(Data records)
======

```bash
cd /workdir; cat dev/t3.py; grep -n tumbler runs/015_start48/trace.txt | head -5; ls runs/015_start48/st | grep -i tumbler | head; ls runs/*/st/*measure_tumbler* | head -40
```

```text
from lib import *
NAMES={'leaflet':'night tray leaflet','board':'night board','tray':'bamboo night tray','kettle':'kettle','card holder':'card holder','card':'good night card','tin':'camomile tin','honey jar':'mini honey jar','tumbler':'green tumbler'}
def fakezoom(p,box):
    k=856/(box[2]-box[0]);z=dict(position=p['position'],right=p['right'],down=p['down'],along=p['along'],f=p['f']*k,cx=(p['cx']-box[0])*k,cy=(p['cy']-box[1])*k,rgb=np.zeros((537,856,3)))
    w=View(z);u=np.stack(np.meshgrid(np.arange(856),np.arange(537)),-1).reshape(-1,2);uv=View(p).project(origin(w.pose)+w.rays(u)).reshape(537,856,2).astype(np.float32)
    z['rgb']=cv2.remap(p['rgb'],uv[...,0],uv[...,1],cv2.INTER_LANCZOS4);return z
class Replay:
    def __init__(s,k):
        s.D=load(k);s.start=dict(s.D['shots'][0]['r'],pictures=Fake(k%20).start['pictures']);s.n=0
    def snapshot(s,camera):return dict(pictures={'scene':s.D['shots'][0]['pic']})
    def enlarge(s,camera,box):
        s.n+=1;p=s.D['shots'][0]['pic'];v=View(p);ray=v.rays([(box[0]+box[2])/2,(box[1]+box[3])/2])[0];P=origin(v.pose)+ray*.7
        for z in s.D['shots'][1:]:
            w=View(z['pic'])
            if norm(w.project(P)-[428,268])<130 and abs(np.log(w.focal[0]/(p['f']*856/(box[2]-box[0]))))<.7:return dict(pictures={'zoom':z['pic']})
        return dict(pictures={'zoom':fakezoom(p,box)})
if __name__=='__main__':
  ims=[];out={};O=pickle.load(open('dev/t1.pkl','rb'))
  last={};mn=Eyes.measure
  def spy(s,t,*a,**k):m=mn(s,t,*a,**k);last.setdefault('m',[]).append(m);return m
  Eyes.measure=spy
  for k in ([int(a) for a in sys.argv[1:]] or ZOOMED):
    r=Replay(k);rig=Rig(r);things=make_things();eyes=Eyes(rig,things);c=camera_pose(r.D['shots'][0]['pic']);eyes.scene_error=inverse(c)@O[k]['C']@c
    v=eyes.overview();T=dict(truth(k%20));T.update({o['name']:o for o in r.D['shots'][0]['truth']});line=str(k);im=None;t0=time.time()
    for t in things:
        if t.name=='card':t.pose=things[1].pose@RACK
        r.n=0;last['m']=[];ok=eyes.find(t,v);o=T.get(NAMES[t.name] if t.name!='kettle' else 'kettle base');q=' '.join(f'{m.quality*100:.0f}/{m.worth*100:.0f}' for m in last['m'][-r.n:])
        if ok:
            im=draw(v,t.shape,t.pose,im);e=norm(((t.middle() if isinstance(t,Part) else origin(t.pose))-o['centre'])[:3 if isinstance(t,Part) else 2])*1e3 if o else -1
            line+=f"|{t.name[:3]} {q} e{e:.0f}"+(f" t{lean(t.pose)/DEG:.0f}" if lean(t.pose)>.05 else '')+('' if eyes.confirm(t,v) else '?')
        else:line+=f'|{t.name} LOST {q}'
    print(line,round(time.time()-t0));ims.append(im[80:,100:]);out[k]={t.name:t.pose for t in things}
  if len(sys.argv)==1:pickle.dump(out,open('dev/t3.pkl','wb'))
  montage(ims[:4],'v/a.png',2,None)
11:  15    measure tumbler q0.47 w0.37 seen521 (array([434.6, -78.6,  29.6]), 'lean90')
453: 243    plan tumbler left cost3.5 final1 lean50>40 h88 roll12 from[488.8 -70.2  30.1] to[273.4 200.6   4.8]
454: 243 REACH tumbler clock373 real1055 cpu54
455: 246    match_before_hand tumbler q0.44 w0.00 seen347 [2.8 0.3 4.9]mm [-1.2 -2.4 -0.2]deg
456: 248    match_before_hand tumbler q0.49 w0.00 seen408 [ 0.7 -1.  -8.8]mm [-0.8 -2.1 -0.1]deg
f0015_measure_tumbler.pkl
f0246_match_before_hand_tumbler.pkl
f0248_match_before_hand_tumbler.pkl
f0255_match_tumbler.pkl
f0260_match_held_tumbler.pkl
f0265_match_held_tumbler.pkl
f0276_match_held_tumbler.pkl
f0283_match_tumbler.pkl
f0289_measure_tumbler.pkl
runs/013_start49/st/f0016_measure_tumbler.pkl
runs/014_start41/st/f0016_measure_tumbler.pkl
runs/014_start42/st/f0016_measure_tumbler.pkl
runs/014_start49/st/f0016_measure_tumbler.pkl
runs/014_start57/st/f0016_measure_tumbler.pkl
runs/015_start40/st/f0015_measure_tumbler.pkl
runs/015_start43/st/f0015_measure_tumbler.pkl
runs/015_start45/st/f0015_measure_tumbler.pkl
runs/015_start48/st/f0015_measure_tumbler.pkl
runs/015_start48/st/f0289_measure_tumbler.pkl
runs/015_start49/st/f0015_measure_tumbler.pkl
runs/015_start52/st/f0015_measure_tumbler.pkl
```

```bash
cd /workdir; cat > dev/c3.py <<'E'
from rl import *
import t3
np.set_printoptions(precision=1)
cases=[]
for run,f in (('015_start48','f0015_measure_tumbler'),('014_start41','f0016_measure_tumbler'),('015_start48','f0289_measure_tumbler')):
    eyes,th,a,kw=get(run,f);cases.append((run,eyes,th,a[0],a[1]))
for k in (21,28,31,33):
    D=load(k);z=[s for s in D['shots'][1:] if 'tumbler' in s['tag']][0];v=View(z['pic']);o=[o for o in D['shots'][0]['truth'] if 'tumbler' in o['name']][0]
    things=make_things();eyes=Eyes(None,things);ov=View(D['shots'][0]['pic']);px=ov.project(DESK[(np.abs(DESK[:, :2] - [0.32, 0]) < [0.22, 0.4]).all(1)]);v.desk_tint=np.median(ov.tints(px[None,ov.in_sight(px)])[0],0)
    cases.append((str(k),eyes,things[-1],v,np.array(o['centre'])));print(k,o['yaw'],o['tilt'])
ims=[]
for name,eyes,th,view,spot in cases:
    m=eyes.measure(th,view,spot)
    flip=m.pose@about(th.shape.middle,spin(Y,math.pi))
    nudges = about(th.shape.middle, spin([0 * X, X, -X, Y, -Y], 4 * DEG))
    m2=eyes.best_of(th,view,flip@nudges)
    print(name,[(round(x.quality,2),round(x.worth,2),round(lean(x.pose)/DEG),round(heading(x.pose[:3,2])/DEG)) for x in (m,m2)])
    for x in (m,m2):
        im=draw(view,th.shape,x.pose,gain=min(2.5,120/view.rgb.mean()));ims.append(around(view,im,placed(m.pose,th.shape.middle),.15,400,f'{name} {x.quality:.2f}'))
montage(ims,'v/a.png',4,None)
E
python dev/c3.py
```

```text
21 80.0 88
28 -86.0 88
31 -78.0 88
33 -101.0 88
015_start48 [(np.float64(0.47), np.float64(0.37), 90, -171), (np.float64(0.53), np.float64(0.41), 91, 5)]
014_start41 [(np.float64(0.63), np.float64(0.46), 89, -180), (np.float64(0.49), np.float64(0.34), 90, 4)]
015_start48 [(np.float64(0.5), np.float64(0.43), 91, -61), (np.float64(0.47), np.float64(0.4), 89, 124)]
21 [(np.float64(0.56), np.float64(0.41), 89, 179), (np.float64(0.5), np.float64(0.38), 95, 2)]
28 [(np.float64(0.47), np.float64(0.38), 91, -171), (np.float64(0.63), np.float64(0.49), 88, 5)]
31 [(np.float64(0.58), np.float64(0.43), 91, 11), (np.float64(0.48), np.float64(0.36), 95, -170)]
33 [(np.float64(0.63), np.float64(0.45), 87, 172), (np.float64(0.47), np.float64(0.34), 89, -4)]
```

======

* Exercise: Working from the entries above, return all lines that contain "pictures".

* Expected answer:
        s.D=load(k);s.start=dict(s.D['shots'][0]['r'],pictures=Fake(k%20).start['pictures']);s.n=0
    def snapshot(s,camera):return dict(pictures={'scene':s.D['shots'][0]['pic']})
            if norm(w.project(P)-[428,268])<130 and abs(np.log(w.focal[0]/(p['f']*856/(box[2]-box[0]))))<.7:return dict(pictures={'zoom':z['pic']})
        return dict(pictures={'zoom':fakezoom(p,box)})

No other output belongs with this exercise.